Webster hit the off button on the remote, turning off the camera. Then he said, “Give the gun to Victor, my dear. He’ll dispose of it.”

The widow Abernathy did as Webster had instructed. Victor placed the gun in a plastic bag, checked Senator Abernathy to confirm he was dead and gave the plastic bag to Webster.

The widow Abernathy, no longer laughing, sagged. Her arms dangled at her sides. Her knees began to buckle. Victor slapped her across the face.

“Get in the car, Ms. Abernathy,” Victor said. “You’ll drive. I want you to end up in the parking lot of the National Cathedral. I’ll follow and bring you back here.”

“Back here?” she said, speaking in a monotone, her face blank.

“Yes, Theresa,” Webster said. “You and the late senator had joined me for dinner. His office had knowledge of the dinner engagement as well. I’m sure you recall that after dinner, your husband looked at his watch and said he had to meet someone. That he would be back. You and I and Victor had drinks and waited. He never returned. Later, we called the FBI, which we’ll do after you and Victor return. Victor and I are your alibi. You were here with us.”

“Put this jacket on,” Victor said, holding it out for her to slip her arms into. “Now this hat and scarf. Wrap it around your neck. And, here, take these dark rimmed glasses, they’re your prescription. Put on these gloves before you get in the car.”

The widow looked at Victor with a puzzled expression, then slowly nodded and dressed as she had been told.

“Mrs. Abernathy,” Webster said sharply. “Listen to Victor and do exactly what he tells you. Exactly. Are you listening to me?”

The widow nodded and turned to face Victor as he said, “You are to drive to the National Cathedral. You’ve been there many times, correct?” The widow nodded again. Victor continued. “Take Massachusetts and turn right onto Pilgrim Road. You are to park near the George Washington Equestrian Statue. Lock the car with the key and throw the key in the bushes. Cross the street and walk up the stairs to the south side of the Cathedral. I will pick you up there.”

After Theresa Abernathy showed an inability to repeat the directions and instructions, Victor told her not to worry, that the glasses she now had on included a small speaker. That he would talk her through it. Theresa Abernathy got behind the wheel of her husband’s black Cadillac. Victor pushed closed the driver’s door with the smoke tinted glass. A moment later, she started the car and drove away without saying another word.

Victor followed, a short distance behind.

Chapter 39

Linda had slept without either setting the alarm or calling the front desk for a wake-up call. When her eyes opened, she rolled toward the clock radio: eight-fifteen. She had enjoyed the erotic show at the Crazy Horse Paris, and she had experienced dreams in which she had made love with a man. Her mind would not identify the man, but he was not her ex-husband.
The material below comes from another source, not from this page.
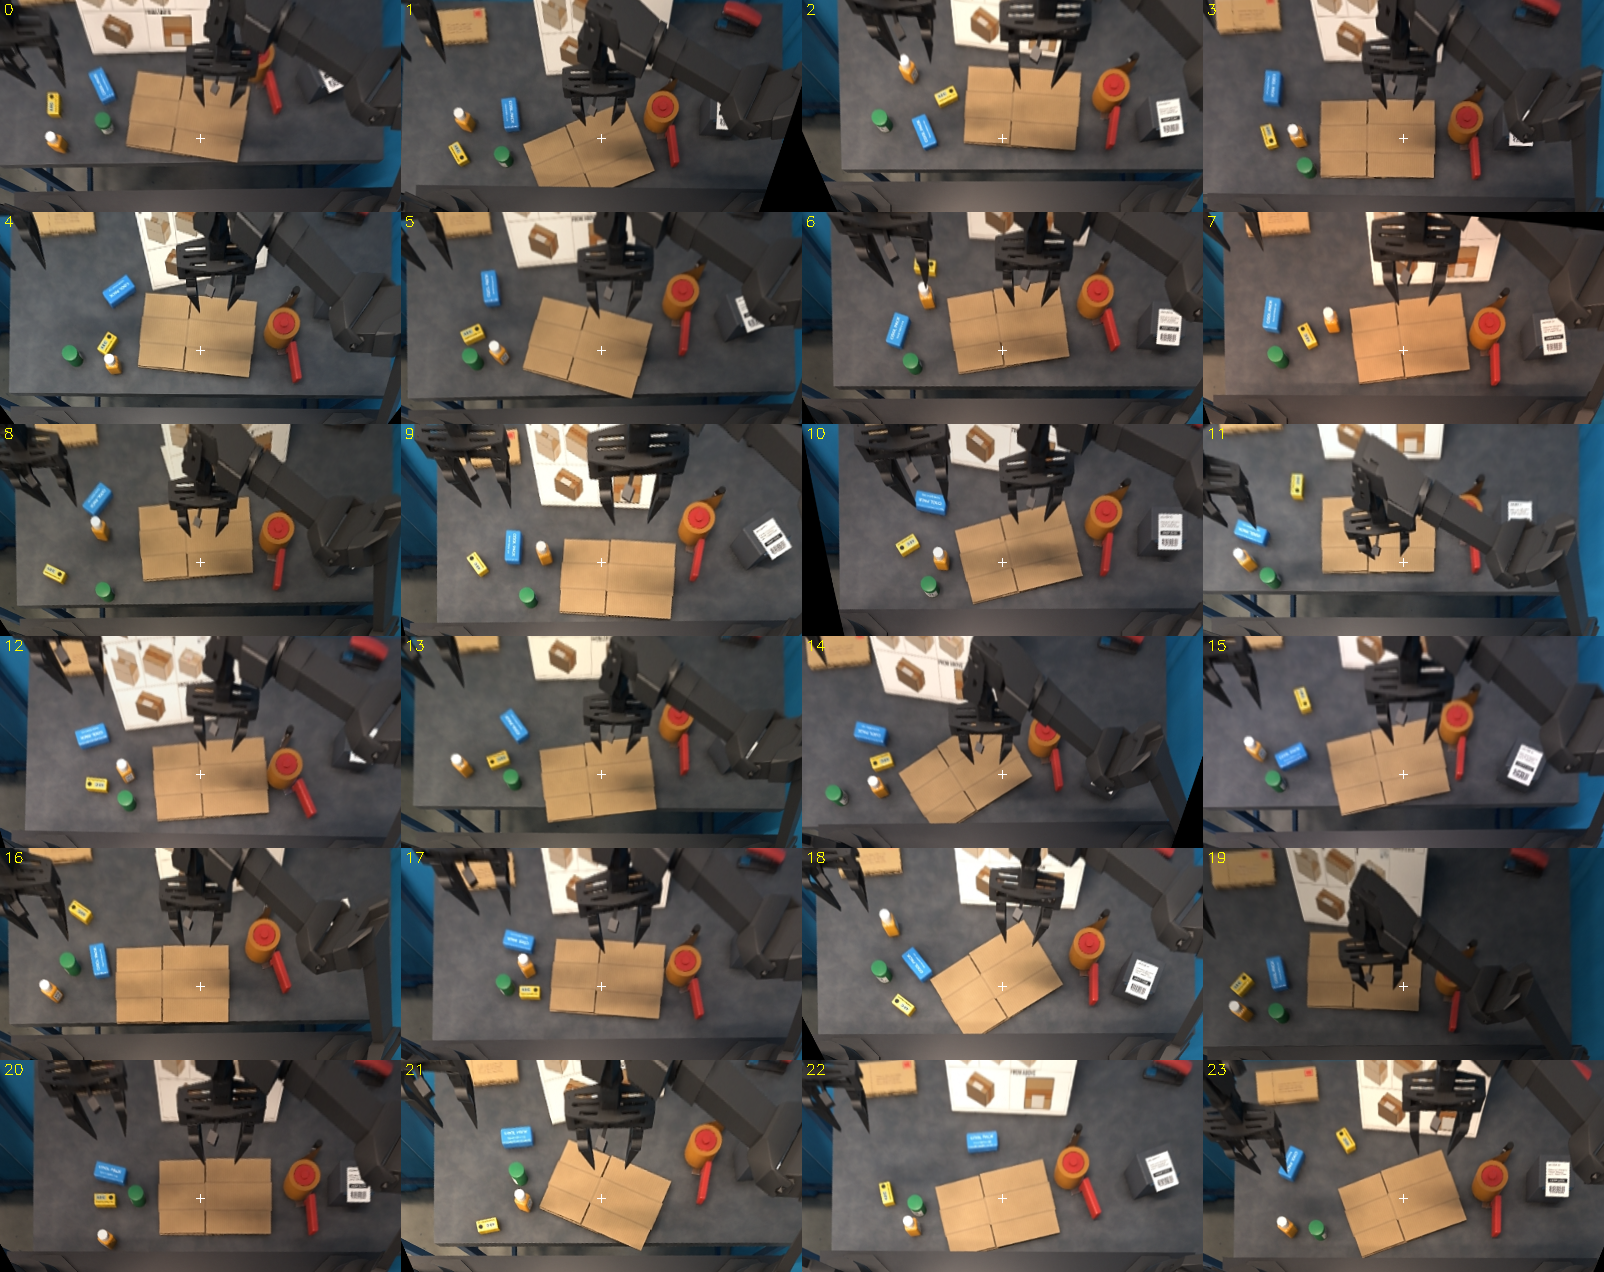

By eight-forty-five she had showered, brushed and flossed, fussed with her hair just enough, and slipped into a pair of chocolate brown sweat pants and a lightweight white jersey with thin straps. No underwear. The polish on her toes was getting a bit worn, but she had no time for that now. She slipped on a pair of white sandals, the kind with a strap between the toes and picked up her purse, she wasn’t about to leave all that cash in a hotel room, and the card key Ryan had given her.

Three doors he had said, on the same side of the hall. She raised her hand as if to knock, then shrugged and inserted the card key. He had said to come on in, and if she had the wrong room the door would not unlock.

Here goes.

The card worked.

Ryan sat on the corner of the bed with a cup of coffee in his hand. He was naked except for black boxers. A blonde was in his bed, propped upright against the numerous pillows the MGM Grand had left for such occasions. The sheet and comforter warmed her up to a point, just under her naked breasts.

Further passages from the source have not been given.